By James Wang
In our previous article we looked at the construction and composition of the Alerian Size Indices. Today, we're pitting the three indices against each other and directly comparing their performance. Will the large-cap MLPs roll over the competition with their large footprints and stability? Or will the volatile and nimble small-cap MLPs outmaneuver the field for a victory? To find out, let's take a look at the value of $1,000 invested in each index over the past decade. This time period provides a comprehensive view, as it includes the 2008 great recession/ recovery, as well as the current commodity crisis. As a point of reference, the S&P 500's performance is also included, along with the benchmark for the space, the Alerian MLP Index (AMZ). All of the data referenced in this piece is on a total-return basis.

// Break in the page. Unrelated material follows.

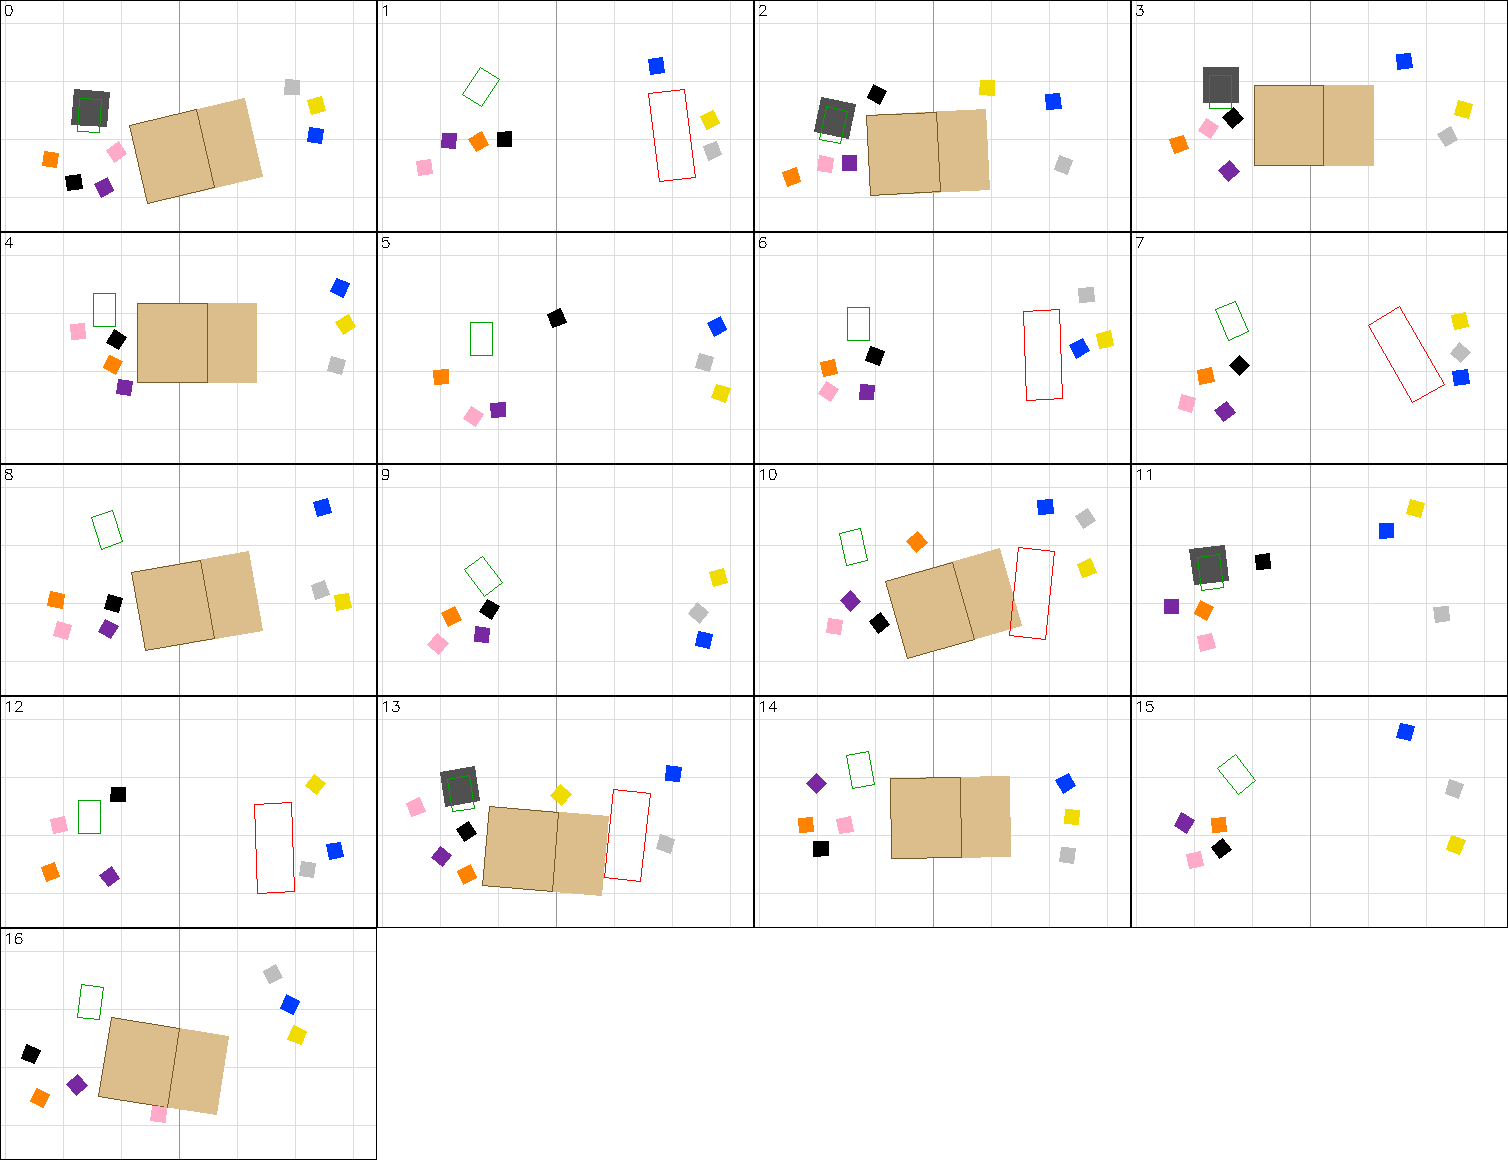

The Alerian Large Cap MLP Index (AMLI) came away with a middling performance, even trailing during the boom years of the shale revolution. However, it did have the fewest peaks and troughs, implying a low relative volatility. On the flip side, the Alerian Small Cap MLP Index (AMSI) was all over the place, with excellent performance in good times, but also the steepest drop once the markets turned against them. Being smaller equities, it takes far less to move the needle, but the needle moves in both directions: they were the worst-performing index over the past 10 years and exhibited the highest volatility. The Alerian Mid Cap MLP Index (AMMI) came away with the best balance of stability and performance at the end of the day.
Below is a tabulated view of each index's performance data.
The numbers corroborate with what we can intuitively see in the performance graph. The AMSI has the highest standard deviation (most volatility) out of all of the indices. On the other hand, the S&P 500, being composed of some of the largest and most liquid companies in the US, has less volatility than any of the MLP indices. Compared to the benchmark AMZ, over the 10-year period, the AMSI underperformed, the AMMI outperformed, while the AMLI followed the AMZ's performance pretty closely. This makes perfect sense, as the 24 names  in the AMLI represent roughly 70%  of the total energy MLP market cap, while the AMZ (designed to be representative of the space as a whole), captures around 85%. When looking at the Sharpe Ratio, which is a measure of risk-adjusted return, mid- and large-cap MLPs look like a compelling investment, despite the recent turbulence in the energy sector.
Around 2005 to 2008, the yields of the three indices were relatively in-line; the spread between small- and large-cap MLPs were rarely more than 100 bps from each other. At this point, the market cap of the entire sector was around $100 billion and investors in the space were less discriminating. MLPs were all valued generically, with few investors rigorously researching the space. However, during the financial crisis, yields blew out, and it became obvious that the large-cap MLPs had the balance sheets to weather the storm while the small-cap MLPs faced more challenges. The AMSI's yield peaked at around 23%, the AMMI's hit 19%, while the AMLI's rose to a high of 13%.
From 2010 and onwards, as the space grew, the yield gap between small-, mid-, and large-cap names grew as well. An increased interest in the asset class brought on a wave of MLP-focused investment products, which brought additional liquidity to the space. This increase in popularity also meant increased scrutiny, which further exacerbated the spread between small- and large-cap names. There was also an inherent bias towards large-cap names, as larger MLP access products favored the liquidity that they provided. As of December 31, 2015, the spread between the AMLI and AMMI was 218 bps, while the spread between the AMMI and AMSI was 410 bps.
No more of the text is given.